Pflichtteilsstrafklausel in the Berliner Testament: standard, Jastrow and remarriage compared — with model wording, tax consequences and a practitioner's recommendation.

Pflichtteil·Berliner Testament·Pflichtteilsstrafklausel·Jastrow·Erbrecht

- A Pflichtteilsstrafklausel (compulsory-share penalty clause) in the Berliner Testament (joint spousal will, § 2269 BGB) is intended to prevent children from claiming their Pflichtteil (compulsory share under German inheritance law, § 2303 BGB) on the first death event

A Pflichtteilsstrafklausel in the Berliner Testament is one of the most important tools in estate planning — and at the same time one of the most frequently misused. It is intended to prevent children, after the death of the first parent to pass away, from claiming their Pflichtteil and thereby endangering the liquidity of the surviving partner. Three main variants are in circulation in practice: the simple penalty clause, the Jastrow'sche Klausel and the Wiederverheiratungsklausel.
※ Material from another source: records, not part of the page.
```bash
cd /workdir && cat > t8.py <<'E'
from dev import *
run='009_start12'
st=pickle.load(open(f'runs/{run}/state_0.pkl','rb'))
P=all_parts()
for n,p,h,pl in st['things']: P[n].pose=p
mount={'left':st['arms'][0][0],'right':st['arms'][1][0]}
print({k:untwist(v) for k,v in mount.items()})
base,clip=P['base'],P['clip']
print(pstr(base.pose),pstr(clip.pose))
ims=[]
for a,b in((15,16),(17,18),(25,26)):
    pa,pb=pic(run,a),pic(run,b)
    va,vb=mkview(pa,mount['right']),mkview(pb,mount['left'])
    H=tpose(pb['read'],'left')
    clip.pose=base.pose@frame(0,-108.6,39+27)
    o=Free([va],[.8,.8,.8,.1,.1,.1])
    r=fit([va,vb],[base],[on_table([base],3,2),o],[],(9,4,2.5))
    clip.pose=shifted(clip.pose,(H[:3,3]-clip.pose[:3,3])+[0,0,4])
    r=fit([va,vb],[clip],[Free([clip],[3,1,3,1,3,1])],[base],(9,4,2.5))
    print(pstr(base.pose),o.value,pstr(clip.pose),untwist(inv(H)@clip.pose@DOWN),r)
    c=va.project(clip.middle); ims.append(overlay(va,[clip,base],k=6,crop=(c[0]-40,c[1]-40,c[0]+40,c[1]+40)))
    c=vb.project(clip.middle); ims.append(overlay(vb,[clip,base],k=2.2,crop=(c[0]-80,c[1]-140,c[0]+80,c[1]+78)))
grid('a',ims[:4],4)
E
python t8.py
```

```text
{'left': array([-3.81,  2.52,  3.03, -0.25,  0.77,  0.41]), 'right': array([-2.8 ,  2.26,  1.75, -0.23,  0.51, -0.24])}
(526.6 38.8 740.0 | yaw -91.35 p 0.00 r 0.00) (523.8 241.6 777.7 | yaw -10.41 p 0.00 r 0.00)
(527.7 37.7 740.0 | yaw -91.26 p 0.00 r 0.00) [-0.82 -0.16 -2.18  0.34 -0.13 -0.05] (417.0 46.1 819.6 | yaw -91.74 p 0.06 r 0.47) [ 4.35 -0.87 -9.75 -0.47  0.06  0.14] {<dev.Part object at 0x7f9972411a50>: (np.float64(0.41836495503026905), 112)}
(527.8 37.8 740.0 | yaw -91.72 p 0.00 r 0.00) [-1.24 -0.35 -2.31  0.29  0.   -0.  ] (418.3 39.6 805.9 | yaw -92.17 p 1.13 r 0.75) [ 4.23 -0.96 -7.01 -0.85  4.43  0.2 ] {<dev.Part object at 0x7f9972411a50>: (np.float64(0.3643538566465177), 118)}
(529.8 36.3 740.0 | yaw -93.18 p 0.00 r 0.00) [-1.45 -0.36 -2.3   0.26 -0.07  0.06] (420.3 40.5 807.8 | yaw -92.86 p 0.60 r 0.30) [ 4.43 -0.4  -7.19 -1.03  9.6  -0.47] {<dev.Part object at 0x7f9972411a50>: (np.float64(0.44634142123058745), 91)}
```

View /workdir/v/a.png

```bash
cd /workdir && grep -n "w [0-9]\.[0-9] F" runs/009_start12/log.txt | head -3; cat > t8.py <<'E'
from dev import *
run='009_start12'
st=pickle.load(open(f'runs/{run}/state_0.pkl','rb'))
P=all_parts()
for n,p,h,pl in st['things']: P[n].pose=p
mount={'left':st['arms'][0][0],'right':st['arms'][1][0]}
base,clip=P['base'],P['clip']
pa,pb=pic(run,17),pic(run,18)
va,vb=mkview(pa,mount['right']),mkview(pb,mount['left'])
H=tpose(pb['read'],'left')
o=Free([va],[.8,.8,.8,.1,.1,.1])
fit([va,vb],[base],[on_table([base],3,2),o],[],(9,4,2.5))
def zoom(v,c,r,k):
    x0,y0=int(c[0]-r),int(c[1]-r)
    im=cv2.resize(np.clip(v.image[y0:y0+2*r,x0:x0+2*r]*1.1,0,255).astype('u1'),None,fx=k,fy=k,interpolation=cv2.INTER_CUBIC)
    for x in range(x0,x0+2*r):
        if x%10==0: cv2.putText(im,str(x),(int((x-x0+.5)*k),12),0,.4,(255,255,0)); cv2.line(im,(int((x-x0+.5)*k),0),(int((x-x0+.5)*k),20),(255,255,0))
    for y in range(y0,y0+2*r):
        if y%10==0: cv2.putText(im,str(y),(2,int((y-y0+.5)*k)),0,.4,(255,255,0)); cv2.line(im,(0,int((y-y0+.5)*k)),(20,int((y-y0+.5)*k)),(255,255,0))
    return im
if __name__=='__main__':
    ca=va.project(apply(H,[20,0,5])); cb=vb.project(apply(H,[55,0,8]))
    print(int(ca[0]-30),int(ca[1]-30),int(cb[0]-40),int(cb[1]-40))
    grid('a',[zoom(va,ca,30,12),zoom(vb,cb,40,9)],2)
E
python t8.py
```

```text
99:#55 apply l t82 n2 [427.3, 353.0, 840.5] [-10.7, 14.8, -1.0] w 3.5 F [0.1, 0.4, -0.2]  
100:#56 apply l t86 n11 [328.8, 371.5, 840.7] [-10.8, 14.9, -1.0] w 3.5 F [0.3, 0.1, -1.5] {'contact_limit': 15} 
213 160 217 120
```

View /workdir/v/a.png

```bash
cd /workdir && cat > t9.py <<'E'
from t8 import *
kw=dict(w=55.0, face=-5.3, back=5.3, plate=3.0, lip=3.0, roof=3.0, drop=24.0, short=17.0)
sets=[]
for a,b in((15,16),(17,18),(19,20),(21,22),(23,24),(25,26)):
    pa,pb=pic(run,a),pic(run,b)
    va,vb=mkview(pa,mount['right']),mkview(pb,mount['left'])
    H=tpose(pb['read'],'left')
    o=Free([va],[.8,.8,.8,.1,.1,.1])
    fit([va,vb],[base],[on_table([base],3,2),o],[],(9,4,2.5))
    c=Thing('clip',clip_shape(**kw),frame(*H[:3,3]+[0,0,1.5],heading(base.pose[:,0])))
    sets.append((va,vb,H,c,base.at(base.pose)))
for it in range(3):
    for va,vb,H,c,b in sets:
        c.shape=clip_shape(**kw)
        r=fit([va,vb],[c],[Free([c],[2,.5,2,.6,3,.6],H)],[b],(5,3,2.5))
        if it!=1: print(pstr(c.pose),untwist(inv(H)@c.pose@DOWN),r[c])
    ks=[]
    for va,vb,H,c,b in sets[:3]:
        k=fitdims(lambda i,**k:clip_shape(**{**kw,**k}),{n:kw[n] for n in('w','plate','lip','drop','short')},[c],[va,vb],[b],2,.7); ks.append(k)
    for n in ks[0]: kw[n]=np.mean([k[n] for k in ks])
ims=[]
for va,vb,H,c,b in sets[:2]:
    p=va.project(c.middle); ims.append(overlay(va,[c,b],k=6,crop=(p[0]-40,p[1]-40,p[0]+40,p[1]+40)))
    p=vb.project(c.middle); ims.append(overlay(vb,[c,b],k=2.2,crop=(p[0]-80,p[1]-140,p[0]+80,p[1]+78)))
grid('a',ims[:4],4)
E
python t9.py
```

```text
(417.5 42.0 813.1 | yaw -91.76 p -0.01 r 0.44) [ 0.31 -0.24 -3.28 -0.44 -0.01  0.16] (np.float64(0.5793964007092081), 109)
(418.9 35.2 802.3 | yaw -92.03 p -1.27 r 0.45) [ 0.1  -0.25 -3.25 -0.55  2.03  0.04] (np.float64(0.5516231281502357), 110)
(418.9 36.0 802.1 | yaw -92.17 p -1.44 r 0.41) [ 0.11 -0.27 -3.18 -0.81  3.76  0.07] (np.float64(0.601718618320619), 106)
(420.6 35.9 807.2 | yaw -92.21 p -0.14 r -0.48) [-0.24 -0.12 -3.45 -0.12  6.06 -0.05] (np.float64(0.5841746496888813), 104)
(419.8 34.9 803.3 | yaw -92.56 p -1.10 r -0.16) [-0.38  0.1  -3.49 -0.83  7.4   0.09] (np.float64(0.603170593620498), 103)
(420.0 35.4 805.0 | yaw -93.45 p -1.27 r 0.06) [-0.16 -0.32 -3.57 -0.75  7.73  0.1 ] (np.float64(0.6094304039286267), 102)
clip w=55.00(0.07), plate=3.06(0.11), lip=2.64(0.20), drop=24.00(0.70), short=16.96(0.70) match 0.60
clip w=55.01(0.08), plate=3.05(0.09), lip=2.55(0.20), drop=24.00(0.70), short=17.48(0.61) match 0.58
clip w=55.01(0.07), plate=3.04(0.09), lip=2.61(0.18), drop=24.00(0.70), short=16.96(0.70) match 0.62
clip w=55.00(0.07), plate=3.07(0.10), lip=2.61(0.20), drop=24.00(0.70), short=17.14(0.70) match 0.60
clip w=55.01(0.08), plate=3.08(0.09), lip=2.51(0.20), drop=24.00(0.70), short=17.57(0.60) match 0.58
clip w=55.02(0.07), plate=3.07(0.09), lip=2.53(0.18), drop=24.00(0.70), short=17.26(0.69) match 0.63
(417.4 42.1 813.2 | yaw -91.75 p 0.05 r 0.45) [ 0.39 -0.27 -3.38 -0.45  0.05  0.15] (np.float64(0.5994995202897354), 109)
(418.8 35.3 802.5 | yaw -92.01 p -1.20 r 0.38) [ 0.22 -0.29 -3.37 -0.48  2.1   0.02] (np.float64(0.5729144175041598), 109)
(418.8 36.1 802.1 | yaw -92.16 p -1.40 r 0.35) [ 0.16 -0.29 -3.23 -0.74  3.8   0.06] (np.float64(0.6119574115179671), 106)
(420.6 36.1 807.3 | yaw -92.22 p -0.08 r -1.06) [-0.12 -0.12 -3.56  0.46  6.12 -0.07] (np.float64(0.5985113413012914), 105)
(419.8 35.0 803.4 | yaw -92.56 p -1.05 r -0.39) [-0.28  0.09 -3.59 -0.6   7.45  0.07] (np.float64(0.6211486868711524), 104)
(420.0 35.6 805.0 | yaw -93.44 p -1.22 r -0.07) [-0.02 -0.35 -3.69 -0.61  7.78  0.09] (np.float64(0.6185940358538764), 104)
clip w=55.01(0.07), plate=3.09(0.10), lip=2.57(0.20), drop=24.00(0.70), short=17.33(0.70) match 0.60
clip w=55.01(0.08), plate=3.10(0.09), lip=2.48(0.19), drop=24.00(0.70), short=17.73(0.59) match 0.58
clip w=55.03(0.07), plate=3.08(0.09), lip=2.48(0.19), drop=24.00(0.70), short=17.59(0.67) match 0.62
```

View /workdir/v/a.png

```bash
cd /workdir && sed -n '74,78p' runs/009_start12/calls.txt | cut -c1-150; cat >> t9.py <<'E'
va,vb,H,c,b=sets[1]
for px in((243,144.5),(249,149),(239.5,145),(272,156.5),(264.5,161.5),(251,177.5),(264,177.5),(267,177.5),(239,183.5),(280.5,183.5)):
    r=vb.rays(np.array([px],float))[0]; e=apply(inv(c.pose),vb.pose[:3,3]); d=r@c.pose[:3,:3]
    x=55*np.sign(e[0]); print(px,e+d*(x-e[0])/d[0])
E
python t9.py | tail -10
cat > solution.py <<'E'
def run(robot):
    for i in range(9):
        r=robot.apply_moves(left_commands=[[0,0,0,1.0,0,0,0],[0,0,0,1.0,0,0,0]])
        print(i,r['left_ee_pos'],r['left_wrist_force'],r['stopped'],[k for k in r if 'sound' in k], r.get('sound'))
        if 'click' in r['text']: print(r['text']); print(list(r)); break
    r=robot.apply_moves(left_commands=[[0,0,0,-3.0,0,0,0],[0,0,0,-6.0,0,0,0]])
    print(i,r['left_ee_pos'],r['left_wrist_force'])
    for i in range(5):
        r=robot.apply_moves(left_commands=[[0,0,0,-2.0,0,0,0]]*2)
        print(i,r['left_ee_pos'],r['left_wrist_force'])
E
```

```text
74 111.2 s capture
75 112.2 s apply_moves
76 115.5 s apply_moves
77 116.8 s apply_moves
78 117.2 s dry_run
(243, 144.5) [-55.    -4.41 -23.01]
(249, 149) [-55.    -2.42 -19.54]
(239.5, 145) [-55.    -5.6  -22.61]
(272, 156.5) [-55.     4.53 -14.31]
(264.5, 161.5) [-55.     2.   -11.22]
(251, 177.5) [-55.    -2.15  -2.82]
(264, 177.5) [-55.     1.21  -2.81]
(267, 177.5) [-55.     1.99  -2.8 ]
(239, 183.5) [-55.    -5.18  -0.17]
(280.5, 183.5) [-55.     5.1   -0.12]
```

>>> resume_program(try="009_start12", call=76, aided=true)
Anyone who sets up a Berliner Testament without a suitable protective clause hands over the steering: the children can demand the Pflichtteil on the first death event without having to fear consequences for the later final inheritance. This article shows how the three most important clauses differ, which model wordings work in advisory practice and in which family situations which variant makes sense.

Result up front: The simple Pflichtteilsstrafklausel threatens reduction to the Pflichtteil even on the second death event — effective only with a large final inheritance. The Jastrow'sche Klausel reinforces this effect through a deferred penalty legacy and incidentally uses the Freibetrag (personal allowance under German inheritance tax) of the loyal children. The Wiederverheiratungsklausel addresses a different risk: the outflow of wealth to the second family after the surviving spouse remarries.

Florian Enders reviews a Berliner Testament with penalty clauses in the office
Florian Enders reviews a Berliner Testament with penalty clauses in the office

What is a Pflichtteilsstrafklausel?

A Pflichtteilsstrafklausel is a provision in a joint spousal Testament (§ 2269 BGB) that sanctions a child claiming the Pflichtteil with a worse position on the second death event. The Pflichtteil claim itself cannot be excluded — it is guaranteed by § 2303 BGB and amounts to half of the statutory share of inheritance. What the clause can do: make the claim unattractive.

Why a penalty clause at all?

In the Berliner Testament the surviving spouse becomes sole heir. The children formally come away empty-handed and therefore have an immediately due Pflichtteil claim in money against the surviving parent. With an estate of 600,000 euros and two children, 75,000 euros per child can quickly accumulate, which the surviving partner has to pay out within months — often from illiquid assets such as the family home.

A penalty clause shifts the incentives: anyone who claims at the first death event risks a considerably smaller share at the second death event. This only works if the later final inheritance is large enough to justify the waiver at the first death event.

§ 2269 BGB is the interpretation rule for the unity solution in the Berliner Testament — the actual binding effect of interdependent designations of final heirs follows from § 2270 (2) BGB (presumption of interdependence) in conjunction with § 2271 (2) BGB (binding effect after the death of the first to pass away). A penalty clause is a conditional designation of a final heir: the full final-heir position is placed under the resolutive condition that the child does not claim the Pflichtteil on the first death event. If the child breaches this condition, it falls back to the Pflichtteil — also in the second inheritance.

In my advisory practice I see that the simple penalty clause almost never deters in fractured families — today's Pflichtteil is concrete, tomorrow's final inheritance is abstract and dependent on the surviving spouse's spending behaviour. The clause only reliably unfolds its effect when the final inheritance lies several times above the Pflichtteil claimed today.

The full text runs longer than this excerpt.